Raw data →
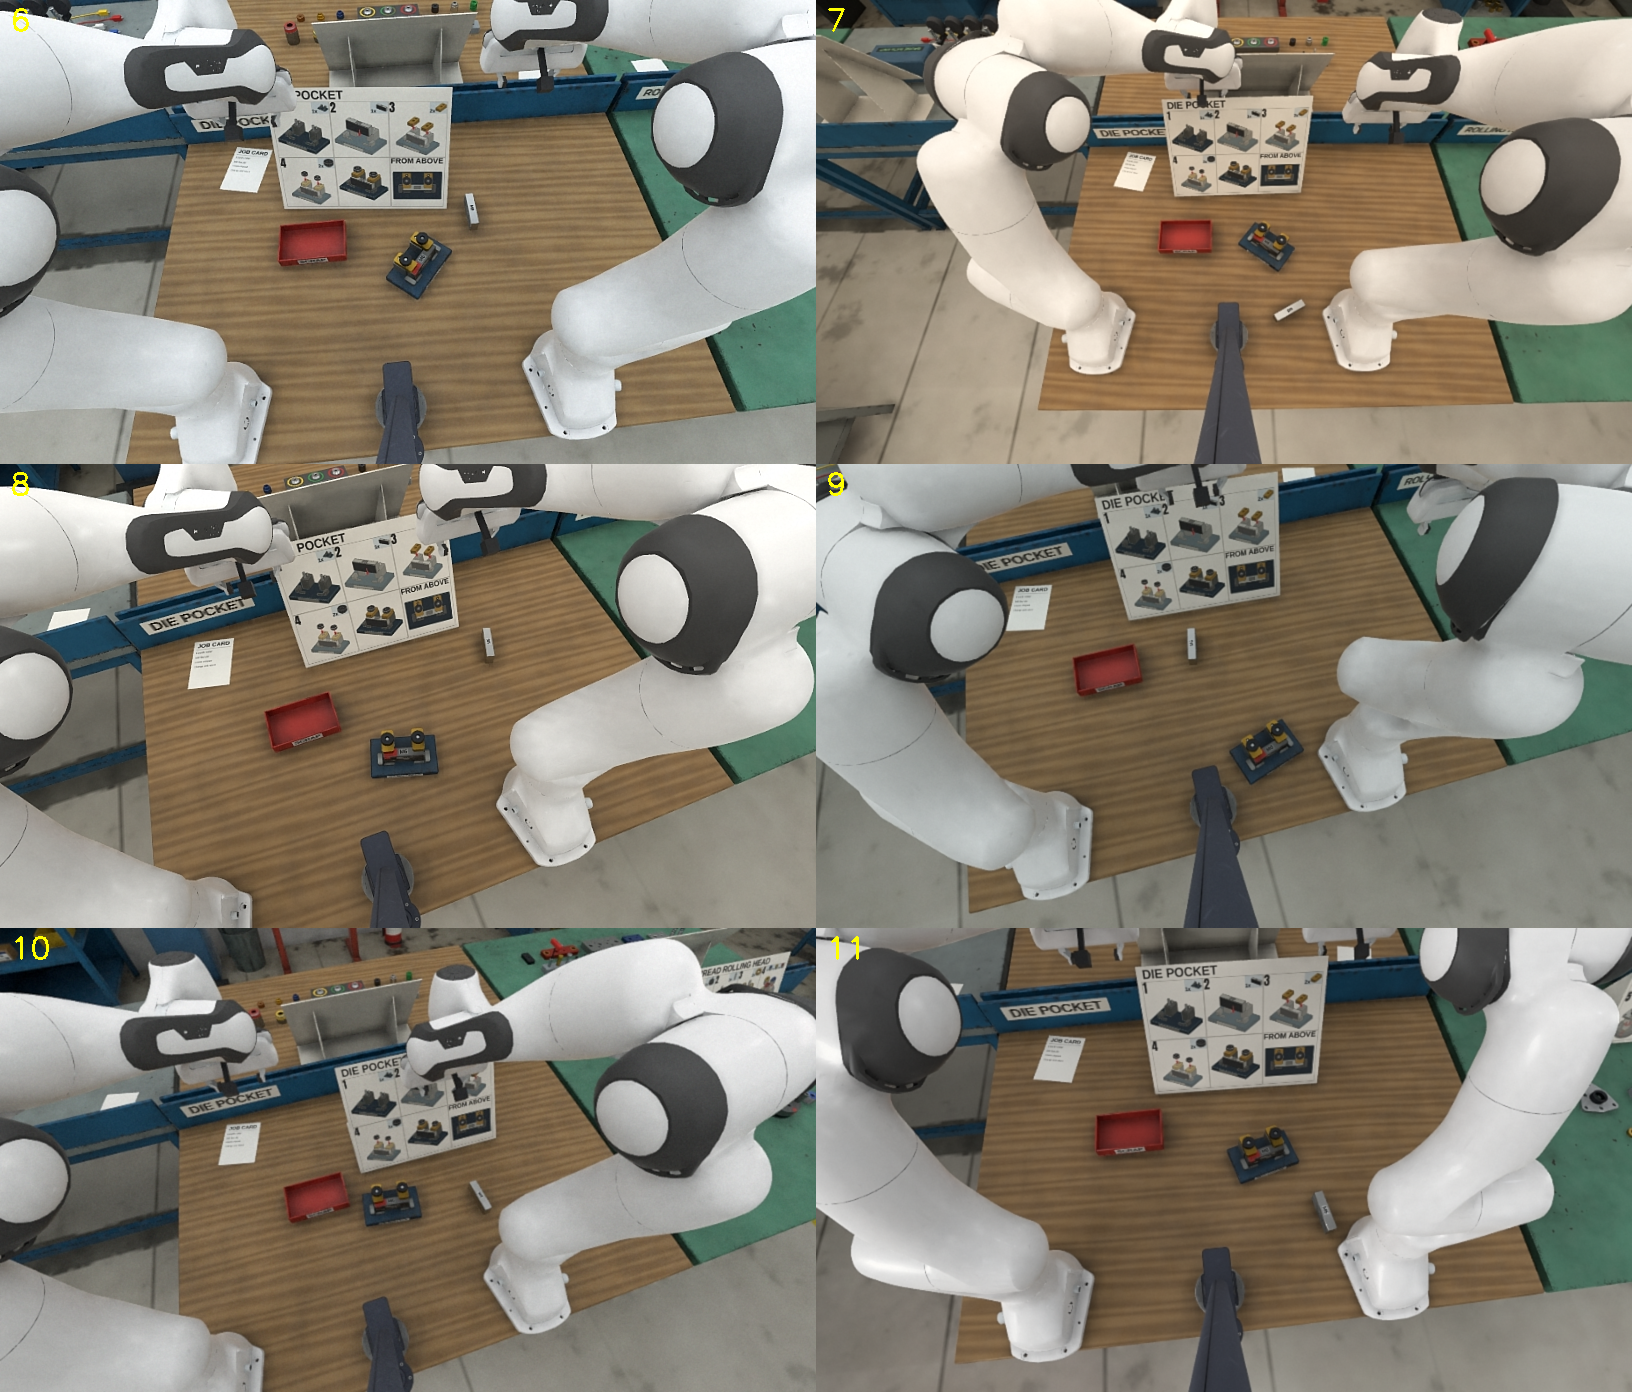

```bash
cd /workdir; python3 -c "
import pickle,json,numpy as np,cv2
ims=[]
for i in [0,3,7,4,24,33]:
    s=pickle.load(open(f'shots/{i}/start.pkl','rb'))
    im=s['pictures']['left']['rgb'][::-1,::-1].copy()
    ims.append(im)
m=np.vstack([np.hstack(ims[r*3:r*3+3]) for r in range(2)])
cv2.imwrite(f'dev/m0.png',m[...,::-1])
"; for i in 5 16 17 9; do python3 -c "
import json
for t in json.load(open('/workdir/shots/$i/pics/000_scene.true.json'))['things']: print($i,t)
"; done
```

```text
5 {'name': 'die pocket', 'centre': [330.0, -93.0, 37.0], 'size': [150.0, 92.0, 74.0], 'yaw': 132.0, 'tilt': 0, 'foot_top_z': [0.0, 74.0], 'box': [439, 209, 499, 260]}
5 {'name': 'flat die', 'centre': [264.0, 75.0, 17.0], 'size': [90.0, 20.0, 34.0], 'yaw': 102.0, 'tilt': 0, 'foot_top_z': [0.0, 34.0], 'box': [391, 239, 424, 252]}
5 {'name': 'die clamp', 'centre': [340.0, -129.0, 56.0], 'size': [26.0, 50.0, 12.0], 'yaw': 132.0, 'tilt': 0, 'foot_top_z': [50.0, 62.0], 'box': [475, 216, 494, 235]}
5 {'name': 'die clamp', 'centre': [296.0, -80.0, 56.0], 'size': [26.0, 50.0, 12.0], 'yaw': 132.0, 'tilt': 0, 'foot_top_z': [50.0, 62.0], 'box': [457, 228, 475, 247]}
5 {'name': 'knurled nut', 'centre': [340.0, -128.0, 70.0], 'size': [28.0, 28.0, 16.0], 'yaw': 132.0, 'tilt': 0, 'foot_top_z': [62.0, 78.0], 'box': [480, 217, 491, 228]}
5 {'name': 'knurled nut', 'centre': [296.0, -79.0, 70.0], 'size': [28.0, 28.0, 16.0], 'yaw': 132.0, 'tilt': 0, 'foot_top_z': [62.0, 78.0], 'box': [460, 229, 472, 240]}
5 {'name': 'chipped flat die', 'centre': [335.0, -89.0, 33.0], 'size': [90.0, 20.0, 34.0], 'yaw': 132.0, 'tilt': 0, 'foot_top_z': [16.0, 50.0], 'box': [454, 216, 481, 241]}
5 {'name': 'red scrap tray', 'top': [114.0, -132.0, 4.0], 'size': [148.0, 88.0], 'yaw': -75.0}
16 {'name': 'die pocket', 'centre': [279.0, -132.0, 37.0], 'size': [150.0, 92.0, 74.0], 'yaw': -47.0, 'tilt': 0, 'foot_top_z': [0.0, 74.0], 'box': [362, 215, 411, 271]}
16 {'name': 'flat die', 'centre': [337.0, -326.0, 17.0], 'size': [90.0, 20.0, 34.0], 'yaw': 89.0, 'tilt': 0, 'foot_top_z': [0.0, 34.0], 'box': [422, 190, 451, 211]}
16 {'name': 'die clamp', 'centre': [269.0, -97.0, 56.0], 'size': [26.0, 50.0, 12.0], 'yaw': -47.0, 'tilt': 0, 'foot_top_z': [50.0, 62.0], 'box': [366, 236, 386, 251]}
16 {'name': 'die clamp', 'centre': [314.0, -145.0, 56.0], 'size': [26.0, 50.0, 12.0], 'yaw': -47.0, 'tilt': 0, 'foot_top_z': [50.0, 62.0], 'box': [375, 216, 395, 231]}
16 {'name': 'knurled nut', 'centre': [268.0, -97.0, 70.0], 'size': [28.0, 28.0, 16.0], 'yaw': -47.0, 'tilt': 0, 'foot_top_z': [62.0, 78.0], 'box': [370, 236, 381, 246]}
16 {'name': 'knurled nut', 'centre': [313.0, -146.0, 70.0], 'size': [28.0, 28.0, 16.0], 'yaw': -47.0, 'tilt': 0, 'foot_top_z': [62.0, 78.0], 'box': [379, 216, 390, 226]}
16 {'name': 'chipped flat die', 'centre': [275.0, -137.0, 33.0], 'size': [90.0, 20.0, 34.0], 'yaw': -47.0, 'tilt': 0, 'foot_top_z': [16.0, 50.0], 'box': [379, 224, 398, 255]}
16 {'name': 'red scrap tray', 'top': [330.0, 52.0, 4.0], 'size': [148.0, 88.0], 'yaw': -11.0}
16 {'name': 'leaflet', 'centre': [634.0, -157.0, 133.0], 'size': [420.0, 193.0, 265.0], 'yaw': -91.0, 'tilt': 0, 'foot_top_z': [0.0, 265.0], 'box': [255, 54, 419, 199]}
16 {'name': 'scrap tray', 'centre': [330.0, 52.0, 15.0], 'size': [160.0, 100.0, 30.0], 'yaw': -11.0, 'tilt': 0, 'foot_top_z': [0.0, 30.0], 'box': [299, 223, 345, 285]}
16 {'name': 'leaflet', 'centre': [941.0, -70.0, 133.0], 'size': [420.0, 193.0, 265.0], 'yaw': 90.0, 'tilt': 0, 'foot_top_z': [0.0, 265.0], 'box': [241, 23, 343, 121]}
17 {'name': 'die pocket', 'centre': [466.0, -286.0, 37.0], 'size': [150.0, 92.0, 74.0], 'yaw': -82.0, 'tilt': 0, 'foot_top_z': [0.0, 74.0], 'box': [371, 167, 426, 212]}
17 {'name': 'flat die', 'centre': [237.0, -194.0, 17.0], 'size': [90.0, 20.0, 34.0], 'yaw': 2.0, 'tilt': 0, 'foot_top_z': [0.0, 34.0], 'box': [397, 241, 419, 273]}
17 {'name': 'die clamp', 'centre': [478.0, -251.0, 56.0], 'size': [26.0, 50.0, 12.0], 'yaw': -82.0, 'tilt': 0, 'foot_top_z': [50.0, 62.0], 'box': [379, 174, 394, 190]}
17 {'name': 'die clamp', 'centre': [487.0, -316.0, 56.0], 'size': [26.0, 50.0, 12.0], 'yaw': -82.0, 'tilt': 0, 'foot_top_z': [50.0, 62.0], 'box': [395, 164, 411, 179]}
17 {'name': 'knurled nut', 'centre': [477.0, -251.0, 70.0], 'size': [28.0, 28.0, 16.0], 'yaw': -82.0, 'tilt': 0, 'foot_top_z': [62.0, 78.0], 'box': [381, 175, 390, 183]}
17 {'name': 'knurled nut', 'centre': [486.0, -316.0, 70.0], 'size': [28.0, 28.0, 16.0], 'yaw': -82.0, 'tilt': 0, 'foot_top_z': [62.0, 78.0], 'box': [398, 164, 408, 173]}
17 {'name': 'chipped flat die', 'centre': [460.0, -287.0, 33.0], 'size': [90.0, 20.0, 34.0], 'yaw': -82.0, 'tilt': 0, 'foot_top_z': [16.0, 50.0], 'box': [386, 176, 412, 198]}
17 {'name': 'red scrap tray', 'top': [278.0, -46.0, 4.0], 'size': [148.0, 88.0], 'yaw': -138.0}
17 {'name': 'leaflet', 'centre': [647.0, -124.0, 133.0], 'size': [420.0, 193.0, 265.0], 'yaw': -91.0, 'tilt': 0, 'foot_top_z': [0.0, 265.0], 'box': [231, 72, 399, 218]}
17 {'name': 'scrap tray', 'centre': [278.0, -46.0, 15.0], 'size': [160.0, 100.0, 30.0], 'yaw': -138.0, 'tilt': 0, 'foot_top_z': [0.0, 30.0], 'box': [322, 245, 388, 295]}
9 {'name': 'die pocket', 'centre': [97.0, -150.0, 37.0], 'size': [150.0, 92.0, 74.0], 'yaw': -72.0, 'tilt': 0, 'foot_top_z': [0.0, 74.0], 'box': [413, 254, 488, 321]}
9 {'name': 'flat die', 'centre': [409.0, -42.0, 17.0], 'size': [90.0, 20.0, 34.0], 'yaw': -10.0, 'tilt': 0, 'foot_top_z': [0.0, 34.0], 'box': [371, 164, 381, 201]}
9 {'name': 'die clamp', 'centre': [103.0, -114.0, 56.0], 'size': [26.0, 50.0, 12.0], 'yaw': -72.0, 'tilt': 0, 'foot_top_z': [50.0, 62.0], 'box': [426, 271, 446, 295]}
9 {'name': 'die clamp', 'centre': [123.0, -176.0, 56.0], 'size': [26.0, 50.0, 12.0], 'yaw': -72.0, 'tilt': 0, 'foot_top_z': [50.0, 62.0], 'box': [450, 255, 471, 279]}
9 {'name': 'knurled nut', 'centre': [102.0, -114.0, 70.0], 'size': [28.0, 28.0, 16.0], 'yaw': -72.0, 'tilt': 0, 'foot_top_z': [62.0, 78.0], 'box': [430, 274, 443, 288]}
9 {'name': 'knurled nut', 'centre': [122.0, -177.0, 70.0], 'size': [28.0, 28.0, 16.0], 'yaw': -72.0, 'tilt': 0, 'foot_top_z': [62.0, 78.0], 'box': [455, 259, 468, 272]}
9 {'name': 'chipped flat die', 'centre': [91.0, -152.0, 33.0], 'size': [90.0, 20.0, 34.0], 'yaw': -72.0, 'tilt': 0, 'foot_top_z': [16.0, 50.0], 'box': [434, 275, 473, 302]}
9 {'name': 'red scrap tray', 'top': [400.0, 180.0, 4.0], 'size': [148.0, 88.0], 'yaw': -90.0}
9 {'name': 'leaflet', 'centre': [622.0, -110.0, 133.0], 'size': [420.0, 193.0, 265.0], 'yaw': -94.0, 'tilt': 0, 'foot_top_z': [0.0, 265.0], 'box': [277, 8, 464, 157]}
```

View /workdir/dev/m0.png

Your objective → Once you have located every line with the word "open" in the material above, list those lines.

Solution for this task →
    s=pickle.load(open(f'shots/{i}/start.pkl','rb'))
for t in json.load(open('/workdir/shots/$i/pics/000_scene.true.json'))['things']: print($i,t)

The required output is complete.